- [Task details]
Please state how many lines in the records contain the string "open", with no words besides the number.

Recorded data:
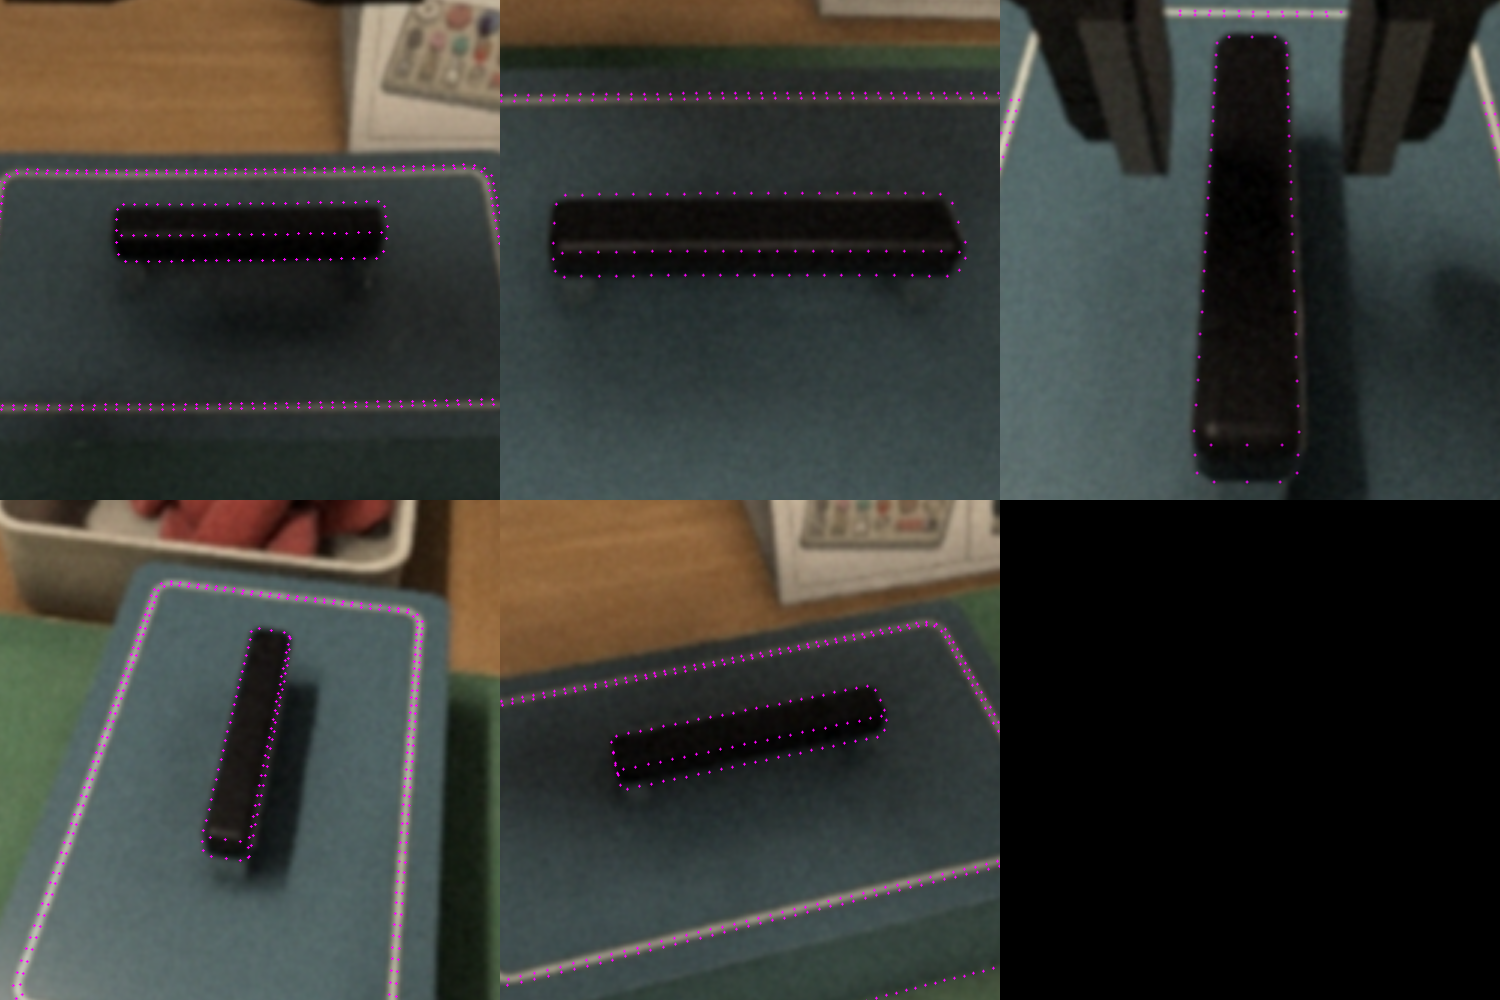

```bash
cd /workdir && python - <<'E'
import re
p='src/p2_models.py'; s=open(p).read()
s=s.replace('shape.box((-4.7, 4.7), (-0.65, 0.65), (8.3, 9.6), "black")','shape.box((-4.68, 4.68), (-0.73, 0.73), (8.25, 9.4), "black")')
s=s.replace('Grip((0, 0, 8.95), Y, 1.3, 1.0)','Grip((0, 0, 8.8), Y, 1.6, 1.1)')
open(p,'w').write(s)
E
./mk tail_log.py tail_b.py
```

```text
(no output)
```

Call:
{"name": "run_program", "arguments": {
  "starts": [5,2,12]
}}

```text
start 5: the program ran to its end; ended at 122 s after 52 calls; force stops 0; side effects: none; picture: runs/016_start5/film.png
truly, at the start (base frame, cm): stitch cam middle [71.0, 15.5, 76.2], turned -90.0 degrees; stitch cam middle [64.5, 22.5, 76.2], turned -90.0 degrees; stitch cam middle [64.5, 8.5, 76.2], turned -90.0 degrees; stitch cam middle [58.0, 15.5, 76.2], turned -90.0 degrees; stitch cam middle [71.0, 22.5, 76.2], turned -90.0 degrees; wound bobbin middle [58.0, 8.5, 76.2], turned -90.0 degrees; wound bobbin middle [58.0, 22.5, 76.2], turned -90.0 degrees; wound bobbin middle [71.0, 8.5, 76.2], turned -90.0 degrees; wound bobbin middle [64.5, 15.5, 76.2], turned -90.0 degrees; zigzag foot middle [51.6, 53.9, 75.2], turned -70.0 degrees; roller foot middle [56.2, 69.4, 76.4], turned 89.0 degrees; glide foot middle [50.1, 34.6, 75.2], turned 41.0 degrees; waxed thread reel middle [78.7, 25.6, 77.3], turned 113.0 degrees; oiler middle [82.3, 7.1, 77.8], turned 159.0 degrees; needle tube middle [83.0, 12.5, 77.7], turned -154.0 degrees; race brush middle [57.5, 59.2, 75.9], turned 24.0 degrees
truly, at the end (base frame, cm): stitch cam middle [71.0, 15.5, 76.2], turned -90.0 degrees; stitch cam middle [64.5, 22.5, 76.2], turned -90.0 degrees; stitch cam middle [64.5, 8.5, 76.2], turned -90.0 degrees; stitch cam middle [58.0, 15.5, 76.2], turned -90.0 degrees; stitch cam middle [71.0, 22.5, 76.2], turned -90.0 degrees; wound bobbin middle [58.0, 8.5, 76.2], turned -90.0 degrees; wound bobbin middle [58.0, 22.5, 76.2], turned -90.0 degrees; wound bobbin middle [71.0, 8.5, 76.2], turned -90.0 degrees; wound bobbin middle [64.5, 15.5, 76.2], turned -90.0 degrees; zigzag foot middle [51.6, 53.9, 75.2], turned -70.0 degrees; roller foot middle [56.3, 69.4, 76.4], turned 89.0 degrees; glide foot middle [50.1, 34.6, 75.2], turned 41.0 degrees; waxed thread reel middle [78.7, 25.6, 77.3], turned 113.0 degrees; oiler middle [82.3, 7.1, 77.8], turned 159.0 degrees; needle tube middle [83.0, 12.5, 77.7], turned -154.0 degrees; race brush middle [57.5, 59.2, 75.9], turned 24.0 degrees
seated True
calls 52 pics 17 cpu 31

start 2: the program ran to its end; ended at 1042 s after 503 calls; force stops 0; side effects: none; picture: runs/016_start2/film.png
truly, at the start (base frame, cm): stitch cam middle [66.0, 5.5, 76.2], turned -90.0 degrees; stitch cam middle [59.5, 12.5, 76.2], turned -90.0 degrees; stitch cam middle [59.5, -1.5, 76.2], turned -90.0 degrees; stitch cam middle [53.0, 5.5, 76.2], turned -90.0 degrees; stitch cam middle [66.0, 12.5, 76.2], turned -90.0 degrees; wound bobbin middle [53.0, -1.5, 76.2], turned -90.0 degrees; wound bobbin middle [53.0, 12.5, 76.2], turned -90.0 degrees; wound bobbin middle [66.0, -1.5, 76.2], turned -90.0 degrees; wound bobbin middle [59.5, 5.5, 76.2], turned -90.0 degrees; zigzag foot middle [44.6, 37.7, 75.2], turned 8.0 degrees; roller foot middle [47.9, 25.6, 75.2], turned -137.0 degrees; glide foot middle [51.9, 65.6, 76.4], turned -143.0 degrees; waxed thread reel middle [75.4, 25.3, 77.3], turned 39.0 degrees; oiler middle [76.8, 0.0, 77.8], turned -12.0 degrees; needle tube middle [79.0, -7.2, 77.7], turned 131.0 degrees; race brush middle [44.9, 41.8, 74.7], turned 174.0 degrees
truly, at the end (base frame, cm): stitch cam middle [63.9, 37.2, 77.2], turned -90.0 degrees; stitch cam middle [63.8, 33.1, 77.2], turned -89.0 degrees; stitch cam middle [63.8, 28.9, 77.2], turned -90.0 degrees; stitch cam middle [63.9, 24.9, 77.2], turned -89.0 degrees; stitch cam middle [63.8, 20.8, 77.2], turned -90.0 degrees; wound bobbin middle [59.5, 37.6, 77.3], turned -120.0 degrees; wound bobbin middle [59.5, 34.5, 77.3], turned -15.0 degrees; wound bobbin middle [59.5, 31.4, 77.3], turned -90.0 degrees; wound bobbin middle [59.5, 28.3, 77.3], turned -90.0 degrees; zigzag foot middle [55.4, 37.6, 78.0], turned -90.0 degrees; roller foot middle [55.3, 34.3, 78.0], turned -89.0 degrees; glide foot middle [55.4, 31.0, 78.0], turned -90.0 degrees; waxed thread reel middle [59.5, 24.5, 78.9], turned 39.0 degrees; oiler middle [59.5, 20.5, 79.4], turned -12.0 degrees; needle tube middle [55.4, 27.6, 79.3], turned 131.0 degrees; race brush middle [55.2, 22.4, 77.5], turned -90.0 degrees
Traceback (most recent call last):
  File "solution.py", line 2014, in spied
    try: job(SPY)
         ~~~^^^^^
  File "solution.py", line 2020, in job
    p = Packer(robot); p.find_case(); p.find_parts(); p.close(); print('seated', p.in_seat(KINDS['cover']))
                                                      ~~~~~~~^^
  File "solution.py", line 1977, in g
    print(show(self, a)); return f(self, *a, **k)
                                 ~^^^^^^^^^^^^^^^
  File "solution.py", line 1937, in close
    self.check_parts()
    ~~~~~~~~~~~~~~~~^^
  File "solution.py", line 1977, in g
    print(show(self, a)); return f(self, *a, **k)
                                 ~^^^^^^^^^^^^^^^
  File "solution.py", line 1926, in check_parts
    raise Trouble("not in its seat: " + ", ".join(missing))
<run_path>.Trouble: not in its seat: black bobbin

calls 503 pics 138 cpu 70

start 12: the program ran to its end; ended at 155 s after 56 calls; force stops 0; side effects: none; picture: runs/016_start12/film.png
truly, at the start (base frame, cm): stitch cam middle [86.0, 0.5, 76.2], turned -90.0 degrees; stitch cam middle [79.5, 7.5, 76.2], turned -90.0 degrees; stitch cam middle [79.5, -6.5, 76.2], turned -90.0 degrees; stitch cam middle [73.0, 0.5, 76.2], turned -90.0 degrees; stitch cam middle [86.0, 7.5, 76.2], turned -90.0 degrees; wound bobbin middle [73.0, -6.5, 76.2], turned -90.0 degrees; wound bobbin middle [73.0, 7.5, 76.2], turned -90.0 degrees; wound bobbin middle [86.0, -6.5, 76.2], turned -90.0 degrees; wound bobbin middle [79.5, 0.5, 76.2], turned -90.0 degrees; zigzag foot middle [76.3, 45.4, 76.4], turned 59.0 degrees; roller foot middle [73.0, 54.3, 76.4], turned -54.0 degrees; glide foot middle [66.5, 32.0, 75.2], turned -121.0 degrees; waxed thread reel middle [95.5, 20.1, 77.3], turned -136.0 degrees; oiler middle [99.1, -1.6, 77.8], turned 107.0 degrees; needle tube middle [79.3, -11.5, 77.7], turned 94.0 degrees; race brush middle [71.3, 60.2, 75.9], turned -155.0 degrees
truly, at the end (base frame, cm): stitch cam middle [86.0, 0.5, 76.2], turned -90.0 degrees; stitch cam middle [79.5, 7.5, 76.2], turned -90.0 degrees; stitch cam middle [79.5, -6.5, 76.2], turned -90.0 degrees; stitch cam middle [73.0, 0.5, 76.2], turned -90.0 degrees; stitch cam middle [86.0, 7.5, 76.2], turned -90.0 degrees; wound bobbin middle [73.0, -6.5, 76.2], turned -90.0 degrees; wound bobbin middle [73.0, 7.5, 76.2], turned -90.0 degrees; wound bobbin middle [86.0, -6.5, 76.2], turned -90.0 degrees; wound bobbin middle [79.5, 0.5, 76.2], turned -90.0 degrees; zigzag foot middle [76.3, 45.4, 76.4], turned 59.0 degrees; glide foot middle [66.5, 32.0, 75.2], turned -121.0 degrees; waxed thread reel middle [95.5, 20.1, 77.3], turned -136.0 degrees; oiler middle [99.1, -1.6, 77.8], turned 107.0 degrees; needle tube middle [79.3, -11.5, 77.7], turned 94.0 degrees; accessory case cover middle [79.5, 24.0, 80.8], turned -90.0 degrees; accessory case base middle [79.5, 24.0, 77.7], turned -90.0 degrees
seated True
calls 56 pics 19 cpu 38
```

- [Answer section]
2